Разместившись в машине, они направились к вратам города. Въехав в город, Виктор дал команду водителю сделать «круг почёта» по городу для его семьи. За окнами ГАЗ-69 мелькали дома из желто-красного кирпича с разными орнаментами, они навевали ощущение теплоты и уюта. Городок Виктории показался очень славным, и по её напряжению разлился эликсир хорошего настроения.
Максима накрыла важность происходящего: первый раз он летел на большом самолёте из Москвы в Сыктывкар, потом летел на небольшом самолёте из Сыктывкара в Инту, потом его папу встречала специальная машина с личным водителем. Он молча сидел с широко округлёнными глазами и с видом маленького победителя.
После получасового обзора они направились к месту своего обитания. Пятиэтажный дом, где жил Виктор, располагался у площади в центре города. В этом доме и была его небольшая двухкомнатная квартира.

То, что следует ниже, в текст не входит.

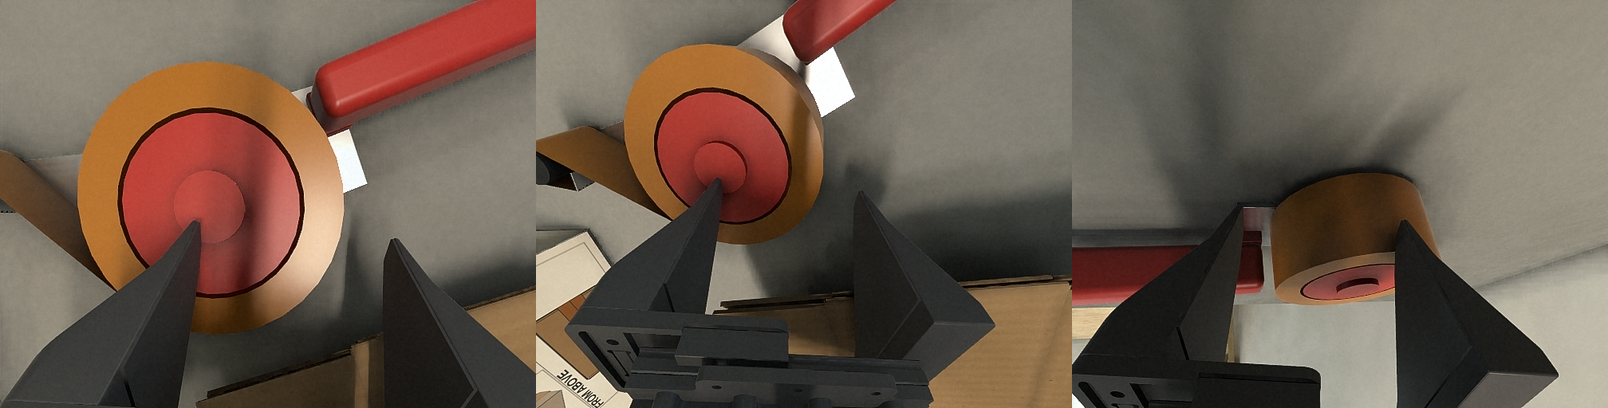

Квартира Виктора выставила на первый план свою холостяцкую морду, и Виктория поняла, что в её планах под номером один — выскоблить этот холостяцкий, затвердевший налёт.
Уже через три дня Виктор возвращался в уютное гнездышко, где его ждала вкусная кулебяка, молодая жена и подрастающий сын. Документы на усыновление Максима уже были в процессе, и Максим Викторович, почти уже сын Виктора Петровича, был определён в детский сад.
А Виктория Васильевна Изерская была принята на должность главного экономиста Ремонтно-механического завода, сокращённо РМЗ. Завод был единственным в городе, обрабатывал пять горнодобывающих шахт, заводы, фабрики и строительные организации. Все подразделения были в структуре объединения «Интауголь», и РМЗ являлся выразительной номенклатурной единицей в этой структуре. Других механических заводов в городе не было, и РМЗ был заводом-монополистом. А Виктория главным экономистом этого монополиста.
Красный диплом и успешная карьера молодого специалиста как прожектор продолжают освещать карьерный рост Виктории, и она в двадцать пять лет получает статус — «Виктория Васильевна».
Страница, которую она перелистнула, была чистая, новая, без помарок и заломов. К новой жизни и новому окружению Виктория присматривалась осторожно, без эмоциональных порывов и распахнутости, сдержанно.
Благосостояние этого этапа жизни Виктории было не за кадром её настоящего облика.
Её не волновали мысли о том, что она будет готовить на ужин. Когда в магазинах города на полках были только трёхлитровые банки березового сока и консервные банки цветной капусты, в доме Изерских было всё — мясо, рыба, деликатесы, шоколадные конфеты.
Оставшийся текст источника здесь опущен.